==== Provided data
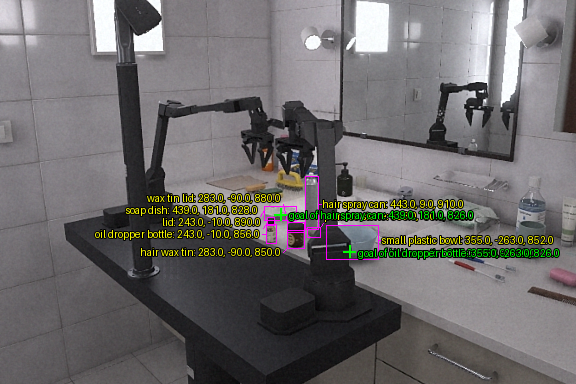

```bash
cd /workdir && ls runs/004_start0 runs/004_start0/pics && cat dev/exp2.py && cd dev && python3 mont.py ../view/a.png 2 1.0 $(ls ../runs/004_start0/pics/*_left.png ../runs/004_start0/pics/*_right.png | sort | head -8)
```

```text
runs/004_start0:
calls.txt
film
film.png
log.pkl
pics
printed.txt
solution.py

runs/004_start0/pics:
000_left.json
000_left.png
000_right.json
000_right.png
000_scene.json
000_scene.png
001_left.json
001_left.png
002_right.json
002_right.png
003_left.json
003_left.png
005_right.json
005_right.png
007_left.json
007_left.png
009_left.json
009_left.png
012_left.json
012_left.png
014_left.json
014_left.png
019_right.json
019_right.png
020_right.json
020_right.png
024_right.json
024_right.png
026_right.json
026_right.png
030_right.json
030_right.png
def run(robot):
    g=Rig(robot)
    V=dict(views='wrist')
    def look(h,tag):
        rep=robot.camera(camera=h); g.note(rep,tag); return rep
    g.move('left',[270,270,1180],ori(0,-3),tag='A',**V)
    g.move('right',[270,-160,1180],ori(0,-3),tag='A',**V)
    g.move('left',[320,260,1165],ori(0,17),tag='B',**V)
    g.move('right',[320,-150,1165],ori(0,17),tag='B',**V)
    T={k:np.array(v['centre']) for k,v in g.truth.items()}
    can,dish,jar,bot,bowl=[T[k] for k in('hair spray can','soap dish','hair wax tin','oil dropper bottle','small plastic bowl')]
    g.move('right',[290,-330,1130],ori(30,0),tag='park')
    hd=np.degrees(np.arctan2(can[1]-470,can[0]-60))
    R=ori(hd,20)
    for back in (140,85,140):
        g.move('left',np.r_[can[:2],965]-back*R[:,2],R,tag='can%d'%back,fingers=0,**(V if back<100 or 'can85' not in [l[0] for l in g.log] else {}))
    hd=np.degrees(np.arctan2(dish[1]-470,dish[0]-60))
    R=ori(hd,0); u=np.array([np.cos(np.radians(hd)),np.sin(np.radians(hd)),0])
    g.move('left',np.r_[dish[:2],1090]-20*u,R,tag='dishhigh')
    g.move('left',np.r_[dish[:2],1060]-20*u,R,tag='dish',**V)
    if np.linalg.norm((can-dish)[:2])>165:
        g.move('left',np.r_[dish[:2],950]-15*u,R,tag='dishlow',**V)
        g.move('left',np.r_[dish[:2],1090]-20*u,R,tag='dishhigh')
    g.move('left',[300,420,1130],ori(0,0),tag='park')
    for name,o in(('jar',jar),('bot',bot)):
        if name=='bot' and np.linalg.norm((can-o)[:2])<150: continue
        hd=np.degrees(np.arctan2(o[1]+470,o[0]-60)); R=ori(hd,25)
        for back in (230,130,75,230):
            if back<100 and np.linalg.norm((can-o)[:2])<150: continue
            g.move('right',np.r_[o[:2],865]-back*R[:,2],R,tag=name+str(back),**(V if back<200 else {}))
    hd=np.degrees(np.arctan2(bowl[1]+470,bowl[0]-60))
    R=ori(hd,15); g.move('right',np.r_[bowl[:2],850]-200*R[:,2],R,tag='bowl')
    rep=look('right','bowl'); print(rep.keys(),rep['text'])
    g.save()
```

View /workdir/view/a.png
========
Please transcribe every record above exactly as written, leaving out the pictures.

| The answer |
```bash
cd /workdir && ls runs/004_start0 runs/004_start0/pics && cat dev/exp2.py && cd dev && python3 mont.py ../view/a.png 2 1.0 $(ls ../runs/004_start0/pics/*_left.png ../runs/004_start0/pics/*_right.png | sort | head -8)
```

```text
runs/004_start0:
calls.txt
film
film.png
log.pkl
pics
printed.txt
solution.py

runs/004_start0/pics:
000_left.json
000_left.png
000_right.json
000_right.png
000_scene.json
000_scene.png
001_left.json
001_left.png
002_right.json
002_right.png
003_left.json
003_left.png
005_right.json
005_right.png
007_left.json
007_left.png
009_left.json
009_left.png
012_left.json
012_left.png
014_left.json
014_left.png
019_right.json
019_right.png
020_right.json
020_right.png
024_right.json
024_right.png
026_right.json
026_right.png
030_right.json
030_right.png
def run(robot):
    g=Rig(robot)
    V=dict(views='wrist')
    def look(h,tag):
        rep=robot.camera(camera=h); g.note(rep,tag); return rep
    g.move('left',[270,270,1180],ori(0,-3),tag='A',**V)
    g.move('right',[270,-160,1180],ori(0,-3),tag='A',**V)
    g.move('left',[320,260,1165],ori(0,17),tag='B',**V)
    g.move('right',[320,-150,1165],ori(0,17),tag='B',**V)
    T={k:np.array(v['centre']) for k,v in g.truth.items()}
    can,dish,jar,bot,bowl=[T[k] for k in('hair spray can','soap dish','hair wax tin','oil dropper bottle','small plastic bowl')]
    g.move('right',[290,-330,1130],ori(30,0),tag='park')
    hd=np.degrees(np.arctan2(can[1]-470,can[0]-60))
    R=ori(hd,20)
    for back in (140,85,140):
        g.move('left',np.r_[can[:2],965]-back*R[:,2],R,tag='can%d'%back,fingers=0,**(V if back<100 or 'can85' not in [l[0] for l in g.log] else {}))
    hd=np.degrees(np.arctan2(dish[1]-470,dish[0]-60))
    R=ori(hd,0); u=np.array([np.cos(np.radians(hd)),np.sin(np.radians(hd)),0])
    g.move('left',np.r_[dish[:2],1090]-20*u,R,tag='dishhigh')
    g.move('left',np.r_[dish[:2],1060]-20*u,R,tag='dish',**V)
    if np.linalg.norm((can-dish)[:2])>165:
        g.move('left',np.r_[dish[:2],950]-15*u,R,tag='dishlow',**V)
        g.move('left',np.r_[dish[:2],1090]-20*u,R,tag='dishhigh')
    g.move('left',[300,420,1130],ori(0,0),tag='park')
    for name,o in(('jar',jar),('bot',bot)):
        if name=='bot' and np.linalg.norm((can-o)[:2])<150: continue
        hd=np.degrees(np.arctan2(o[1]+470,o[0]-60)); R=ori(hd,25)
        for back in (230,130,75,230):
            if back<100 and np.linalg.norm((can-o)[:2])<150: continue
            g.move('right',np.r_[o[:2],865]-back*R[:,2],R,tag=name+str(back),**(V if back<200 else {}))
    hd=np.degrees(np.arctan2(bowl[1]+470,bowl[0]-60))
    R=ori(hd,15); g.move('right',np.r_[bowl[:2],850]-200*R[:,2],R,tag='bowl')
    rep=look('right','bowl'); print(rep.keys(),rep['text'])
    g.save()
```

View /workdir/view/a.png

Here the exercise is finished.